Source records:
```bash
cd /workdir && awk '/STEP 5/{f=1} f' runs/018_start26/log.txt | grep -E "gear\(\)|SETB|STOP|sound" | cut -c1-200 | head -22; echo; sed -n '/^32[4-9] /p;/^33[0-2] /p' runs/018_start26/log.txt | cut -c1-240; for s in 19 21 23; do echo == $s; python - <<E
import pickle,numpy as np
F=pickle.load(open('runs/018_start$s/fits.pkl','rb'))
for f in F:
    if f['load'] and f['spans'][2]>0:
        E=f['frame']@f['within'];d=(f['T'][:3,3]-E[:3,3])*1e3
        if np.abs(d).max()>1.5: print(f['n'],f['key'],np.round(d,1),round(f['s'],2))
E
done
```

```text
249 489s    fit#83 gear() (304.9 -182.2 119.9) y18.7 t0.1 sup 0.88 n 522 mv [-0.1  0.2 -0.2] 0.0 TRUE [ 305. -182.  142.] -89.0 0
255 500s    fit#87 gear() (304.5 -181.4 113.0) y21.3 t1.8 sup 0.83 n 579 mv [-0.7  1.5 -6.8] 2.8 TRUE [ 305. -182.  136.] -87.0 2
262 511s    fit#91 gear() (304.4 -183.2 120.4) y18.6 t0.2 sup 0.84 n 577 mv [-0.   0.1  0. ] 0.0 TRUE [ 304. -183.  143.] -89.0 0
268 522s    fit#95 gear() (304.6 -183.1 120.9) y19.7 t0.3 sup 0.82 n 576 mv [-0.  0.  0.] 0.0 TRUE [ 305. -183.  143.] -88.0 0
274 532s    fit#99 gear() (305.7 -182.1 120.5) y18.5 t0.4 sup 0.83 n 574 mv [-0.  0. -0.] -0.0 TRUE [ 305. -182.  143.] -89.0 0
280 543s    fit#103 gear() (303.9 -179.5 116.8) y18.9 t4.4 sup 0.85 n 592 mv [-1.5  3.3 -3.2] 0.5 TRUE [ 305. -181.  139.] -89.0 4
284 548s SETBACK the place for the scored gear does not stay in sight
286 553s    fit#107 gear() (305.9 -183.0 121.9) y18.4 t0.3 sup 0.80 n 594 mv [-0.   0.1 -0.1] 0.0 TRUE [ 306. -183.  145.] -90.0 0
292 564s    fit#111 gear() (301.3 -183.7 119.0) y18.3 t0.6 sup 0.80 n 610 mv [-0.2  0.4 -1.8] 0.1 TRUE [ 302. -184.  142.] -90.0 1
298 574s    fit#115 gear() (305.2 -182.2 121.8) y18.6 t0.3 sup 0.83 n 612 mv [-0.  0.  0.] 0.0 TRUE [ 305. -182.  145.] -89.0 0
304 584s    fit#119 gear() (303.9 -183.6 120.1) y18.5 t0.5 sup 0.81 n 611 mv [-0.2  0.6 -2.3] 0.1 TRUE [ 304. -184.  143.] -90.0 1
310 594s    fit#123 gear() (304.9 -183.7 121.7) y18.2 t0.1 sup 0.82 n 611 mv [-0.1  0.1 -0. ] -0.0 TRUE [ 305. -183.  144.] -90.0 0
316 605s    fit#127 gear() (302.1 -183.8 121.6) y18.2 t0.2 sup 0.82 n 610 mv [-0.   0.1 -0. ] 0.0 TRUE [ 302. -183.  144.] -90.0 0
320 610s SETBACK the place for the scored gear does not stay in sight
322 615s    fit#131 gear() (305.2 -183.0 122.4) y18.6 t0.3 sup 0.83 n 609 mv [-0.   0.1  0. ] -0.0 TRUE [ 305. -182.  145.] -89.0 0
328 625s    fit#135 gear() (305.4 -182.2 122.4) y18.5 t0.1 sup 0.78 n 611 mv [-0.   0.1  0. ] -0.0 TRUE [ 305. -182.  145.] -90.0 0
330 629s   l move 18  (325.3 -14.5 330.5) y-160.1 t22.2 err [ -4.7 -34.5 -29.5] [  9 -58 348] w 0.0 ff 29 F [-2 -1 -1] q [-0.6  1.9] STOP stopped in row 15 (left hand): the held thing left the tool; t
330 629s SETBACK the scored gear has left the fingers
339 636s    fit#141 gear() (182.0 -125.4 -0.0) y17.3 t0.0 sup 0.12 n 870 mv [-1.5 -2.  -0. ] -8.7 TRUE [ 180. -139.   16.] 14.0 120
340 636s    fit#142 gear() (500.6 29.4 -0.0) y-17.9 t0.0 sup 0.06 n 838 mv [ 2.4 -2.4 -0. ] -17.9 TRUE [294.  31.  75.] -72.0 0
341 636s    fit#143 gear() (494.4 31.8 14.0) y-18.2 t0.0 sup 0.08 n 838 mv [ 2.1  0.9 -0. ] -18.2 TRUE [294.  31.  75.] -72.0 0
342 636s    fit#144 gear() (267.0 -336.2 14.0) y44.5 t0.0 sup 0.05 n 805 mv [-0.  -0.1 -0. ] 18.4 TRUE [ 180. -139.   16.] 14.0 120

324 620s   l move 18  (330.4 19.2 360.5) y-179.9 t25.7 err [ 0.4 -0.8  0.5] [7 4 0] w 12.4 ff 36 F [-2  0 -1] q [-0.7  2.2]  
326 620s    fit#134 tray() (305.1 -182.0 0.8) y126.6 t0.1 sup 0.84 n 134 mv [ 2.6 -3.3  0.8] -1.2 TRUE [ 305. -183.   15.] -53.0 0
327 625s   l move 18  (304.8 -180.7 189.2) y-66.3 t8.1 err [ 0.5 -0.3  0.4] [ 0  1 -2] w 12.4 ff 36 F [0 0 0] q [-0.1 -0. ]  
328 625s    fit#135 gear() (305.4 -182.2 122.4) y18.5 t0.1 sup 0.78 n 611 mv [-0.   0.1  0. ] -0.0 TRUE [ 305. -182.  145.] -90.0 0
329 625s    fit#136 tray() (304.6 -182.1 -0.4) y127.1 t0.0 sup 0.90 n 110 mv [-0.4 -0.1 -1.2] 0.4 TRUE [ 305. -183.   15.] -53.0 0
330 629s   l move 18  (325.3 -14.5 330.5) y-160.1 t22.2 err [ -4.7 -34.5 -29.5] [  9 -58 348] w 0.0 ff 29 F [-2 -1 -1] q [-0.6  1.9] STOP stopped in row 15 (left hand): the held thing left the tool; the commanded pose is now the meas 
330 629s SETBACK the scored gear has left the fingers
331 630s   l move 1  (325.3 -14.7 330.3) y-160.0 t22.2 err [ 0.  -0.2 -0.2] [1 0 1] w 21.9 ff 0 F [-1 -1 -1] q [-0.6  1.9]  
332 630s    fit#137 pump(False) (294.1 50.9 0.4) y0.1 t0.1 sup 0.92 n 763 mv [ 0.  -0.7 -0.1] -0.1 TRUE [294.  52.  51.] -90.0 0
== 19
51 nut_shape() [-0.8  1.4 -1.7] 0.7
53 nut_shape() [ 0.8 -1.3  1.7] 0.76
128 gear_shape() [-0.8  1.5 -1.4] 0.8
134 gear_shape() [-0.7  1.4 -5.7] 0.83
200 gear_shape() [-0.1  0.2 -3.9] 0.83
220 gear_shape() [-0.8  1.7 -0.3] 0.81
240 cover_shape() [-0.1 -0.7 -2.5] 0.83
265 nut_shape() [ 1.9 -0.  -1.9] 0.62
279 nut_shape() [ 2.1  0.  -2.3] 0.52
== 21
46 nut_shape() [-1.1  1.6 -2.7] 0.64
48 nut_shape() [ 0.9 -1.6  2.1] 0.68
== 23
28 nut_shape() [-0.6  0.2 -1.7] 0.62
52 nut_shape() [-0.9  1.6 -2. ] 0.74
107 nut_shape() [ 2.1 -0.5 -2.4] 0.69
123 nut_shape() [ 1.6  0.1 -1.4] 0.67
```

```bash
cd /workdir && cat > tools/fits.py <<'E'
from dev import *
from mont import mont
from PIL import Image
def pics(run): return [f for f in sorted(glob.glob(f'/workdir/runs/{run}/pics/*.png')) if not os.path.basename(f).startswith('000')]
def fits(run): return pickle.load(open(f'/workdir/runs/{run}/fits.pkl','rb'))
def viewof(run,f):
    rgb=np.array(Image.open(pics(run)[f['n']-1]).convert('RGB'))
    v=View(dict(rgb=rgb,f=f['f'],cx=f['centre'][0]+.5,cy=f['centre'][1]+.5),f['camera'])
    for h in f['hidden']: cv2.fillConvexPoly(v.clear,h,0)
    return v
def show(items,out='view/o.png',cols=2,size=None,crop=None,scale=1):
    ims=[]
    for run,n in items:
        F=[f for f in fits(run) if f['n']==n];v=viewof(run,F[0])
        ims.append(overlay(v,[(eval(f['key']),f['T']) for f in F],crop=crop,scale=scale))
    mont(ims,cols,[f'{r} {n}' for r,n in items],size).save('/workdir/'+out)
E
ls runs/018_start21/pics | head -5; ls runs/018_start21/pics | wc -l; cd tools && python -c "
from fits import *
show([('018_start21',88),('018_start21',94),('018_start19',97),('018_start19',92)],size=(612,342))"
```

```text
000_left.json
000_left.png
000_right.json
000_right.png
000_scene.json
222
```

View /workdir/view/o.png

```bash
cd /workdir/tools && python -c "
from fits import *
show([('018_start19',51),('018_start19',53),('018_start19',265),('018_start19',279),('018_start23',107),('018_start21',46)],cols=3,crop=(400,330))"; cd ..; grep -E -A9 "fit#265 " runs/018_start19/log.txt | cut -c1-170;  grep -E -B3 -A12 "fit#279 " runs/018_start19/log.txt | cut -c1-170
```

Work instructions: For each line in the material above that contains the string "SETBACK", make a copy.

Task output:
284 548s SETBACK the place for the scored gear does not stay in sight
320 610s SETBACK the place for the scored gear does not stay in sight
330 629s SETBACK the scored gear has left the fingers
330 629s SETBACK the scored gear has left the fingers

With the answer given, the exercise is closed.